Comment by Da Mare Tuesday, Mar 10, 09 @ 12:46 pm
) Any form of communication, in whatever media, including but not limited to a newspaper, radio, television, or Internet communication
So, if when I am in some foreign land, I upload a video that accurately and truthfully portrays Plann’s Parenthood favorite Rep Rep, this bill will fine me?
Good luck on that.
But I can surely see WHY RM would want to see such a bill.
Comment by Pat collins Tuesday, Mar 10, 09 @ 12:48 pm
BTW, Unions always eat their young. They have absolutley no qualms about giving them up, NONE. You have to start somewhere. They should consider HRA’s for health care after retirement. That is an EXCELLENT way in which people can save so they have a retirement medical pool.

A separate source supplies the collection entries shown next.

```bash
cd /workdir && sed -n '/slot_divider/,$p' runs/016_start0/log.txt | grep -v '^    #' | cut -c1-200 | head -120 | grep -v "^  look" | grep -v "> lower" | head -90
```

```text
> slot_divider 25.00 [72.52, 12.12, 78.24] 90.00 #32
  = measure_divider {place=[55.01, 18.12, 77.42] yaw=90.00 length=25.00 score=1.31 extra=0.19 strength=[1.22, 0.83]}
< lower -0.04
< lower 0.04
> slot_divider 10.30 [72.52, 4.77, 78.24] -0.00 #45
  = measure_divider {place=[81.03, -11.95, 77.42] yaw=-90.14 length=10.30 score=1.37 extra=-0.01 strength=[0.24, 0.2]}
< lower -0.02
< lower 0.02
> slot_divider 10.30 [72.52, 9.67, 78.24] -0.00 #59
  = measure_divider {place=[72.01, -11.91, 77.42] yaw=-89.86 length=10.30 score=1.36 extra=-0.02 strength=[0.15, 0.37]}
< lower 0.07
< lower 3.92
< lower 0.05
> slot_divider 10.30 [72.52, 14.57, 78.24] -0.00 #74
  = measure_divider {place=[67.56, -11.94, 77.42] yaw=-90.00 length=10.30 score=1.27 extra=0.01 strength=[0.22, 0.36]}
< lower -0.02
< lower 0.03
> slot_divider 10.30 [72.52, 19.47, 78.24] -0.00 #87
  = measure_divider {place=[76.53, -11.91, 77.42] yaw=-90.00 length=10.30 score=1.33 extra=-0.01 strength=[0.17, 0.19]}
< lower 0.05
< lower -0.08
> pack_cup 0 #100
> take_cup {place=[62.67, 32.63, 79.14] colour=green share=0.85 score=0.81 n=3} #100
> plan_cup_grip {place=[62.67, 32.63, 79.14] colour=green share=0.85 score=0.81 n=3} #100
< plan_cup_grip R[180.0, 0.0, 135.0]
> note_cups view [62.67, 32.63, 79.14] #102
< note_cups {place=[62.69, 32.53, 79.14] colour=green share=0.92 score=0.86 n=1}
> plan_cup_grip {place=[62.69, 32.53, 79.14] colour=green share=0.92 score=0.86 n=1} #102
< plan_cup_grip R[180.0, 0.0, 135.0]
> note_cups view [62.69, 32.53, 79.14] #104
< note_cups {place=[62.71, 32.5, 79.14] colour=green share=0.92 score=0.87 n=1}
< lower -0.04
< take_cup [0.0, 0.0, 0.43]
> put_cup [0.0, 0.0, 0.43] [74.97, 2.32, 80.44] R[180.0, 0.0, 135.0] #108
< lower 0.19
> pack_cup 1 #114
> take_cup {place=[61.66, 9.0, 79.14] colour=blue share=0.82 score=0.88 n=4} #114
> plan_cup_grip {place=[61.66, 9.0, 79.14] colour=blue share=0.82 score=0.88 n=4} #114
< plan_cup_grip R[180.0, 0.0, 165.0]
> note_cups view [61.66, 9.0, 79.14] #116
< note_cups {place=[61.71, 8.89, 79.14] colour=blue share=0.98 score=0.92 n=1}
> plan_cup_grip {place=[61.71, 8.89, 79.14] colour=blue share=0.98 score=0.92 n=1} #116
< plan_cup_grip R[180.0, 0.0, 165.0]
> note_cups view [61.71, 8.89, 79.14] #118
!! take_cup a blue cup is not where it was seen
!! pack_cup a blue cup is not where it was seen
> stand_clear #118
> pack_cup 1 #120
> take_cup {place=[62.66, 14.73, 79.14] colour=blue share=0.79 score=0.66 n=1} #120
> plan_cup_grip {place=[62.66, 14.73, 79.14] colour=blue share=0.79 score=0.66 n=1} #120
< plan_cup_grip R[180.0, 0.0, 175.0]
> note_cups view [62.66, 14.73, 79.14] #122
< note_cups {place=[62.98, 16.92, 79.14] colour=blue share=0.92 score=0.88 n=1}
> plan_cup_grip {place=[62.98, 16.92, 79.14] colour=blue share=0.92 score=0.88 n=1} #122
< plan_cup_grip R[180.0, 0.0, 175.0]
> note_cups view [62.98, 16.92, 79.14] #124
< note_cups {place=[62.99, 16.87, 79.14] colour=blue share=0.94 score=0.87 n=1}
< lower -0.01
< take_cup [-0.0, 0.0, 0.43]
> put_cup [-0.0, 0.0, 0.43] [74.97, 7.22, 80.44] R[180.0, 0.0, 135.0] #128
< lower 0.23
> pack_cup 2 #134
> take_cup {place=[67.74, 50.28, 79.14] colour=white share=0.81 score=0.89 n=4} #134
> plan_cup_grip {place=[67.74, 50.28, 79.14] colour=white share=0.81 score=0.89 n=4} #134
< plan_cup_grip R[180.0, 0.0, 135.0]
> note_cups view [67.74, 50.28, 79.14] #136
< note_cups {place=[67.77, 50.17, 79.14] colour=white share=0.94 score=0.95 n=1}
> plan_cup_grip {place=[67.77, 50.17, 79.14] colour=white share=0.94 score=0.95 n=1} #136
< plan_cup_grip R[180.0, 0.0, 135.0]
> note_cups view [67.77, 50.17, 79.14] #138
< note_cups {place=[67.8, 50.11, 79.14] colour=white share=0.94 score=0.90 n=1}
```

Comment by Gameplan Tuesday, Mar 10, 09 @ 12:50 pm
Just because I’m curious — does RM’s first bill exempt media reports?
Comment by Concerned Observer Tuesday, Mar 10, 09 @ 12:51 pm
Maybe we could look at the legislatures pension system also.
Comment by Reality is Tuesday, Mar 10, 09 @ 12:54 pm
So, if the legislature won’t move the primary, RM is going to try and shorten the campaign season anyway with HB 4116?
Comment by ValleyGal Tuesday, Mar 10, 09 @ 12:58 pm
I don’t think Rosemary has heard of this free speech thing we have in this country.
Comment by Been There Tuesday, Mar 10, 09 @ 12:59 pm
What about municipal elections? The “general” elections are in April - what happens to them?
Comment by babs Tuesday, Mar 10, 09 @ 1:00 pm
Ah. I RTFB (read the f’in bill) and see that it does exempt media reports, etc. Good…the excerpted part made it REALLY funny.
Comment by Concerned Observer Tuesday, Mar 10, 09 @ 1:03 pm
There should not be a two-tiered pension system. If it’s good for the newbies, it should be good for everyone. Those already in a state job should do some serious introspection and be willing to give a little where it makes sense. It’s too easy to give up someone else’s benefits.
Some ideas:
- Raise the retirement age
- Offer defined contribution as an option for everyone (option, not mandate, I know it’s a “slippery slope”, but I’ve given up those arguments for lent)
- Change the legislature’s pension system to be more like the rest of the systems (longer to vest, one day in a new job does not lead to higher retirement benefits, 6% salary increase ceiling)
Comment by Pot calling kettle Tuesday, Mar 10, 09 @ 1:04 pm
These two bills are WAY too broadly written and do infringe upon free speech IMHO. Let’s hope they don’t get out of committee.
As it’s written, if I send a buddy an email with a candidate’s name in it, I think I can be fined!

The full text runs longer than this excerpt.